In a House Armed Services Committee hearing on the “State of the Surface Navy,” Vice Admiral William K. Lescher, Vice Chief of Naval Operations, admitted to Rep. Gallagher that the U.S. failed to deter Vladimir Putin from invading Ukraine after the congressman pressed the admiral on his claim that the Pentagon’s strategy of integrated deterrence performed “very incredibly well” in Ukraine.

In part, Gallagher said, “I want to deter. We all want to deter. We don’t want to deal with an incursion into NATO. We certainly don’t want to deal with a conflict over Taiwan. But if integrated deterrence is a smokescreen for cutting our investments in hard power, and somehow believing that untested technology, or allies, or statements coming out of Davos, or the UN, can substitute for hard power, I think we’re going to see further deterrence failures.”

Watch the exchange here, or read the transcript of the conversation below.
Rep. Gallagher: In response to Representative Wilson’s questions, Admiral Lescher, about Ukraine working with Turkey, you said, “What it does highlight in a positive sense, from a strategic perspective, we’re focused on integrated deterrence that you see being done very incredibly well.” I’m intrigued by this concept of integrated deterrence. I am eagerly awaiting the publication of the national security strategy, and then the national defense strategy. I assume integrated deterrence will be the cornerstone of it. But in this context, and in light of your comments, two questions about integrated deterrence: what do you see being integrated into deterrence that wasn’t there before?

Adm. Lescher: So the concept as I was highlighting it is integrated across all domains. So you see an increased focus in the joint warfighting concept, multi domain, integrated into domains, which is not to say they weren’t before. It’s an evolution, for sure. And then the broader, again, evolution to focus and deliver as part of a joint force, as part of whole of government, and working in particular with allies and partners. All an evolution and emphasis that I think you’re familiar with.

Rep. Gallagher: But if we’re doing integrated deterrence very incredibly well in Ukraine, it raises a second question: what did we deter?

Adm. Lescher: *8 seconds of silence*

Excellent question, I suppose we’re deterring any expansion into the NATO territory, so we’re committed to defend.

Rep. Gallagher: But in a very real sense, would it be fair to say we failed to deter Putin from invading?

Adm. Lescher: Oh, absolutely. Yeah.

Rep. Gallagher: So there was a deterrence failure. I don’t mean this to score a cheap point. I just think that’s interesting. That’s something we should study, we should understand why it happened. My own view, and this gets to integrated deterrence and part of why I’m skeptical of the concept, is that if it is used to suggest that we can rely on nonmilitary tools, specifically sanctions or hashtag diplomacy, in order to deter–uncoupled from a credible military threat–then we’ll have further deterrence failures.
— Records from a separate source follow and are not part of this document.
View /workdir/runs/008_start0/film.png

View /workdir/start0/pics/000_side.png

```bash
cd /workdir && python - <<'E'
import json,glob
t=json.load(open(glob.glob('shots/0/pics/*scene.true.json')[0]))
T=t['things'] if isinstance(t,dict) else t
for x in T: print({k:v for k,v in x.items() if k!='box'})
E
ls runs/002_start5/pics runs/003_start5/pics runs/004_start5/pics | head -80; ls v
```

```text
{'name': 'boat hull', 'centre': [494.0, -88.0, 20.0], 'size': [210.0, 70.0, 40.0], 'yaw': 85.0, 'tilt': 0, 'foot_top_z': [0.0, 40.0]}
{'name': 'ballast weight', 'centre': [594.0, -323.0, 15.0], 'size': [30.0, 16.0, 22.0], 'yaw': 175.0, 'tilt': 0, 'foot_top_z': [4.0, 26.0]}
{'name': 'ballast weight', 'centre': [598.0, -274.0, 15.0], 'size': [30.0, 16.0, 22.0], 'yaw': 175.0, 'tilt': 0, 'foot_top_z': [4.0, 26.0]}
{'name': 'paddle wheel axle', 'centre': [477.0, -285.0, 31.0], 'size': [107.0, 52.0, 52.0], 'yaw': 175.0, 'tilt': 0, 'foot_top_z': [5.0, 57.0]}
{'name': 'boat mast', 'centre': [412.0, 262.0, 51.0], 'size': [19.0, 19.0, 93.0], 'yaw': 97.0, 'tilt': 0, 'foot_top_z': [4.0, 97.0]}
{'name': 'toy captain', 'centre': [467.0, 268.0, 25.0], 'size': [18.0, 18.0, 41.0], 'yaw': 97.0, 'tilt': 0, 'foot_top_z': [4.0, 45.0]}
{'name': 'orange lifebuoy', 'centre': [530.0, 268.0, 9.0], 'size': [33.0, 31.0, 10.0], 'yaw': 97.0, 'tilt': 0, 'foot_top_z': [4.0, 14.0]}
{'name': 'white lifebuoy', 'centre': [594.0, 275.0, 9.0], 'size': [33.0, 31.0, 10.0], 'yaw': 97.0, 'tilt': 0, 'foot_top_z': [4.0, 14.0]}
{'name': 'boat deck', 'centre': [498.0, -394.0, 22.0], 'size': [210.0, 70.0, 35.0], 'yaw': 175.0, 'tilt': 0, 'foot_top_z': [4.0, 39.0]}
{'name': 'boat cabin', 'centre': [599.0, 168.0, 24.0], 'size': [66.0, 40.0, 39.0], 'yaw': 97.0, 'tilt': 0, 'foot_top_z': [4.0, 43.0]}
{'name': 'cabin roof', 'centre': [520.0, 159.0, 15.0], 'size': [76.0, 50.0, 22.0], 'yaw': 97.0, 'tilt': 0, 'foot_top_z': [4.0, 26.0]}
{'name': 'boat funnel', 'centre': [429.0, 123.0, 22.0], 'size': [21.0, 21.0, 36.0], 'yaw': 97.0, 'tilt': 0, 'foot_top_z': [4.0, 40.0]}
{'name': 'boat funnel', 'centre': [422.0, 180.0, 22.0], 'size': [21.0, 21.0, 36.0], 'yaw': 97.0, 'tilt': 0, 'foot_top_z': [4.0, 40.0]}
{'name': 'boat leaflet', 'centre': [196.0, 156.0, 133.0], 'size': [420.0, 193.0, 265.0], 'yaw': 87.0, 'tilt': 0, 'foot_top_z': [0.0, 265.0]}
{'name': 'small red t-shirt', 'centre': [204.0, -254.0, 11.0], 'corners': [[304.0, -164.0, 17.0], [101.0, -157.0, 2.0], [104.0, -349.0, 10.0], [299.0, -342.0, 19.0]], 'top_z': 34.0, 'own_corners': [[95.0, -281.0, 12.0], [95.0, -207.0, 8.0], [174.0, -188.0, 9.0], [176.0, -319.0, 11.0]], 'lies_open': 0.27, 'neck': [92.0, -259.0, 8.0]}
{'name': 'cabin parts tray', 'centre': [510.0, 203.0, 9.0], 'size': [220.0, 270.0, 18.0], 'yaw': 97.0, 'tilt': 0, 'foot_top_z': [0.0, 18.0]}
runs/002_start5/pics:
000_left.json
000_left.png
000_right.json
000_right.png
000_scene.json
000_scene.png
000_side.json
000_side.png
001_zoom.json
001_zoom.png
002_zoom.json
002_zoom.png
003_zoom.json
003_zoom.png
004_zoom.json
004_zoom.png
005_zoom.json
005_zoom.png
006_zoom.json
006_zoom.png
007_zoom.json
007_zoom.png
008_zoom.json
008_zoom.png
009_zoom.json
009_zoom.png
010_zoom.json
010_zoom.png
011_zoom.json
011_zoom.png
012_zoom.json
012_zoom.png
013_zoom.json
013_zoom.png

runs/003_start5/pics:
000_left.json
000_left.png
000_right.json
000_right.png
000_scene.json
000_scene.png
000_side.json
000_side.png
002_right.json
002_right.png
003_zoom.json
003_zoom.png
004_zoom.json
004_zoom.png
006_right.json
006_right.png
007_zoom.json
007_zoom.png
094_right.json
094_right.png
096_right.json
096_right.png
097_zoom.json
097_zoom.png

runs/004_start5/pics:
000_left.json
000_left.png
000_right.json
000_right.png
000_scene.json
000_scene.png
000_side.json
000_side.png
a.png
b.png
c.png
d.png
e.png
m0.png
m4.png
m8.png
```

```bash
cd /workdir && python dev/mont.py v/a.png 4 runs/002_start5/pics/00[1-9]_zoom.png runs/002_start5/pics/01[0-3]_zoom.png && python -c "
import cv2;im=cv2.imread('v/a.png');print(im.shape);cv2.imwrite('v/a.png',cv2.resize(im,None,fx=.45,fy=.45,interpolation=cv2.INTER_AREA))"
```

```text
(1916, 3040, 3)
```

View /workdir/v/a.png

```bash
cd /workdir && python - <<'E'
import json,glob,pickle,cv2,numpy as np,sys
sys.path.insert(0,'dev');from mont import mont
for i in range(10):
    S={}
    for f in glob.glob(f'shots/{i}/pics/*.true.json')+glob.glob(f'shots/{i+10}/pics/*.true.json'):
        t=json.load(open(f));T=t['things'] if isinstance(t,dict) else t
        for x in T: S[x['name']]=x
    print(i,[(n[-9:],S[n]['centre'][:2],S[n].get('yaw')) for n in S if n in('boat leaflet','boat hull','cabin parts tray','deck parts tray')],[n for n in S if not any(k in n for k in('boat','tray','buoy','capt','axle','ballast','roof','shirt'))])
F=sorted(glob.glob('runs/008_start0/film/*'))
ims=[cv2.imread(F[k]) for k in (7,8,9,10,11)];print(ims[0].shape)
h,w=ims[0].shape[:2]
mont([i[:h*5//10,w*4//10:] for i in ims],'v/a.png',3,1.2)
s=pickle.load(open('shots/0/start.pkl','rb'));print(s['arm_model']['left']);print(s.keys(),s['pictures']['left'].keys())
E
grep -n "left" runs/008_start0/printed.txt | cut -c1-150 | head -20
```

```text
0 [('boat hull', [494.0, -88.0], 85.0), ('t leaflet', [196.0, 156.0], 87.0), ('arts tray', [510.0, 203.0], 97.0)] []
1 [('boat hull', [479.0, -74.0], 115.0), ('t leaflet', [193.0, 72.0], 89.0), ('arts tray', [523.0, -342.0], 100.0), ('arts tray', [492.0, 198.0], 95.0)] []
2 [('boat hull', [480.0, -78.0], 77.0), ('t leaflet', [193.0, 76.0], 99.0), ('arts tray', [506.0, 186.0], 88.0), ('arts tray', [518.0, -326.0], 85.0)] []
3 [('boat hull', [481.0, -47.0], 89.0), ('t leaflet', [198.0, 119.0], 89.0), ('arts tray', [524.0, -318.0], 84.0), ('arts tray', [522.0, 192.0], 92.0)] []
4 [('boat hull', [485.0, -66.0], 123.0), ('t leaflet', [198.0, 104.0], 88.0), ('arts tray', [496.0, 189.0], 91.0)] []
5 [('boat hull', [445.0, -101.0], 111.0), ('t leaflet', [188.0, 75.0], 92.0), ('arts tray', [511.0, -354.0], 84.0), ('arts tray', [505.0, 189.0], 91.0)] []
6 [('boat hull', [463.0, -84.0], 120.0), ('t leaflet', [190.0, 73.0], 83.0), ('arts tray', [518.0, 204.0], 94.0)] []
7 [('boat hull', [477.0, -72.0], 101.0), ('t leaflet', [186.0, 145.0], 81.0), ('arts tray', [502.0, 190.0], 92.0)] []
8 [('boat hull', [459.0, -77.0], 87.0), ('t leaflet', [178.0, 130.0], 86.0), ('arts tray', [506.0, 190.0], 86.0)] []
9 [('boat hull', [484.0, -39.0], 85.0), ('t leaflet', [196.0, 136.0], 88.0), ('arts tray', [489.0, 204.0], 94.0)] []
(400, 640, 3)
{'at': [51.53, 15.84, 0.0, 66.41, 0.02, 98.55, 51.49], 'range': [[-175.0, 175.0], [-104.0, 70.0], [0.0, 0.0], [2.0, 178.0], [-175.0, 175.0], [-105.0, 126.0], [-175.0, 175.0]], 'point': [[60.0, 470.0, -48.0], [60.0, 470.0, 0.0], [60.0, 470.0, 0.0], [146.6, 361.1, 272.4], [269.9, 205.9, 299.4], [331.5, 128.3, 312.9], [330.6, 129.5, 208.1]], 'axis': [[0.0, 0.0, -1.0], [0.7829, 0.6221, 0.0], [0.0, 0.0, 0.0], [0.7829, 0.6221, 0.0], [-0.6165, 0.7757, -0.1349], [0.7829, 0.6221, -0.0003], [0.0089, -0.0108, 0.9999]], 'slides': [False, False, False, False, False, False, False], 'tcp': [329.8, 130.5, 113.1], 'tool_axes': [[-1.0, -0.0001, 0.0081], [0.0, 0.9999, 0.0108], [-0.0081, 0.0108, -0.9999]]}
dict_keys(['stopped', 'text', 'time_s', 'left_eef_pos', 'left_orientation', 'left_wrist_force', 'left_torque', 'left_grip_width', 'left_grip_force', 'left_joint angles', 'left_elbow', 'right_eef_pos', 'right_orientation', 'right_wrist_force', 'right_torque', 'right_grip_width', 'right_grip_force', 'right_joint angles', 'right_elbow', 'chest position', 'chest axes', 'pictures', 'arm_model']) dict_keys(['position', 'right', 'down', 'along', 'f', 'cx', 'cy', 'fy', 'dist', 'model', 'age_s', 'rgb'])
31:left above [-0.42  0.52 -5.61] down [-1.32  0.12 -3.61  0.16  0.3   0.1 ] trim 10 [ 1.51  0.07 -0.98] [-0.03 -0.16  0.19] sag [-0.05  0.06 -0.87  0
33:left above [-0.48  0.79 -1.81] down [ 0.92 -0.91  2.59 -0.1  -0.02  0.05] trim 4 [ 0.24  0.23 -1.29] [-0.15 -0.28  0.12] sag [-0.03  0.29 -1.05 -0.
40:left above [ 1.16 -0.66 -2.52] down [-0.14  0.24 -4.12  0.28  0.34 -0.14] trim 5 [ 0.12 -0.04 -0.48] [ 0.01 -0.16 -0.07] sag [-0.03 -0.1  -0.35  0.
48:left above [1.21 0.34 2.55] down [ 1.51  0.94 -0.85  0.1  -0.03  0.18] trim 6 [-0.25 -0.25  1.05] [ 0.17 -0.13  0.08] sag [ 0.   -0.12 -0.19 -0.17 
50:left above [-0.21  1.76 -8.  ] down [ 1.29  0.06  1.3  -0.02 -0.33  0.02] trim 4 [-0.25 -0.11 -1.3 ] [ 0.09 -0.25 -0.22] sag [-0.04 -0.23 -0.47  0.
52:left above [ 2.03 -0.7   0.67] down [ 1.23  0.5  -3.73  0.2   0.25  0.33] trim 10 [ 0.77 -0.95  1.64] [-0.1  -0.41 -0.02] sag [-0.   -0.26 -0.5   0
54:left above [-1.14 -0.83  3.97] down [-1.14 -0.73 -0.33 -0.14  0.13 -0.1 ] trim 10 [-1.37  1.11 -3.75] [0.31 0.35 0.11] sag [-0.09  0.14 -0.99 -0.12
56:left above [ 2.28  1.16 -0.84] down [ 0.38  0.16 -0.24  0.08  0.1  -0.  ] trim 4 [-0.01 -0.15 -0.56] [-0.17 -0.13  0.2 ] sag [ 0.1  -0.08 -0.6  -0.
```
My bias is that you have to put hard power in the path of people like Putin or Xi Jinping in order to have a hope of deterrence. I would go further and say that this is the first, real world test of integrated deterrence. And it failed. We need to learn from that, right?

I want to deter. We all want to deter. We don’t want to deal with an incursion into NATO. We certainly don’t want to deal with a conflict over Taiwan. But if integrated deterrence is a smokescreen for cutting our investments in hard power, and somehow believing that untested technology–which won’t be fielded until the end of the decade or the next decade–or allies, or statements coming out of Davos, or the UN, can substitute for hard power, I think we’re going to see further deterrence failures.

I understand there are many in the building who disagree with me, and I’m open to the counter argument, but it is a matter of fact that deterrence failed in this case. I welcome the stiffening of the Europeans’ position, the shift that I perceive in Germany, the unification of the West. These are great developments that we should build upon, but deterrence still failed.

And so I would argue, perhaps we didn’t do integrated deterrence, whatever that means, very, incredibly well. Usually I actually ask questions. I don’t do speeches like this, but you’ve touched a nerve for me. The best lesson I think we can learn from this is actually in a different theater. It is in INDOPACOM. I think the lesson is that we need to think about how we arm Taiwan yesterday, right?

After things start going boom, it’s gonna be hard to surge support. We are engaged in a process of trying to deter the PLA by denial. And the threat of sanctions and the threat of a sternly worded mean tweet from the State Department press secretary is not going to deter Xi Jinping. I yield my remaining second.